Multiple implications of 3-phosphoinositide-dependent protein kinase 1 in human cancer

Figure 1 Secondary structure and phosphorylation sites of 3-phosphoinositide-dependent protein kinase-1. A: 3-phosphoinositide-dependent protein kinase-1 (PDK1) consists of an N-terminal kinase catalytic domain (CD; amino acids 71-359) and a C-terminal pleckstrin homology (PH) domain (amino acids 459-550). The nuclear export sequence (NES) (amino acids 379-388) is essential for exporting PDK1 into the cytoplasm from the nucleus. The phosphorylation sites of PDK1 include Ser-241 and Tyr-373/376, which is dependent on Tyr-9 and required for PDK1 catalytic activity; B: Crystal structure of the human PDK1 kinase domain. Residues 71-163 are green (small lobe) and residues 164-358 are blue (large lobe). The αC-helix (amino acids 124-136) is boxed in black and encompasses residues 287-295, which are purple. The hydrophobic motif (HM) pocket with the Ser-241 in the activation loop is also shown. This figure was adopted from Biondi et al[26], 2002.

Figure 2 Proposed mechanism for the regulation of 3-phosphoinositide-dependent protein kinase-1 phosphorylation and stability. 3-phosphoinositide-dependent protein kinase-1 (PDK1) autophosphorylates itself on Ser-241. In the presence of pervanadate or insulin, PDK1 is phosphorylated on Tyr-9 and Tyr-373/376 with the help of Src and heat shock protein 90 (Hsp90). Tyrosine phosphorylation further increases PDK1 catalytic activity. In the absence of Hsp90 interaction, PDK1 is promoted towards proteasome-dependent degradation. This figure was adopted from Yang et al[41], 2008. PI3K: Phosphoinositide 3-kinase; PI(4,5)P₂: Phosphatidylinositol 3,4 bisphosphate; PI(3,4,5)P₃: Phosphatidylinositol 3,4,5 trisphosphate; CA: Constitutively active; PH: Pleckstrin homology; PKB: Protein kinase B; SGK: Serum and glucocorticoid-inducible kinase.
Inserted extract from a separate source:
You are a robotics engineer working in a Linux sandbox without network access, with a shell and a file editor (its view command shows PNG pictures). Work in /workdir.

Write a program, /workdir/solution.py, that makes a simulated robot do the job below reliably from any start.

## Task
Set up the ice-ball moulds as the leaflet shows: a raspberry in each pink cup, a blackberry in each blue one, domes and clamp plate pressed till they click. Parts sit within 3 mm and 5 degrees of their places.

Figure 3 Regulation of 3-phosphoinositide-dependent protein kinase-1 cellular localization. A: 3-phosphoinositide-dependent protein kinase-1 (PDK1) resides in the cytoplasm and membranes in unstimulated cells, and can shuttle between these two compartments. The treatment of cells with leptomycin-B results in PDK1 accumulation in the nucleus. The localization of this kinase to the plasma membrane is disrupted by caveolin-1; B: PDK1 can translocate to the plasma membrane following treatment with pervanadate or insulin, which leads to PDK1 phosphorylation on Tyr-9 and Tyr-373/376; C: Nucleus-cytoplasm shuttle. (1) Phosphoinositide 3-kinase (PI3K) signaling regulates PDK1 nuclear translocation; (2) Insulin growth factor-1 (IGF-1) induces Ser-396 phosphorylation, thereby placing the serine-rich motif (amino acids Ser-389-396) close to its nuclear export sequence (NES) region, which leads to PDK1 nuclear translocation; and (3) Tyrosine phosphatase SH2 domain-1 (SHP-1) binds to PDK1 following tyrosine phosphorylation. The SHP-1/PDK1 complex is recruited to the nuclear membrane by binding to perinuclear phosphatidylinositol 3,4,5 trisphosphate, where SHP-1 and its nuclear localization signal (NLS) facilitates active import. In addition, Src promotes the association of SHP-1 to PDK1. Nuclear PDK1 regulates its nuclear substrates and activates corresponding signaling pathways. PTEN: Phosphatase and tensin homolog; CA: Constitutively active; PH: Pleckstrin homology; PKB: Protein kinase B; SGK: Serum and glucocorticoid-inducible kinase; Hsp90: Heat shock protein 90.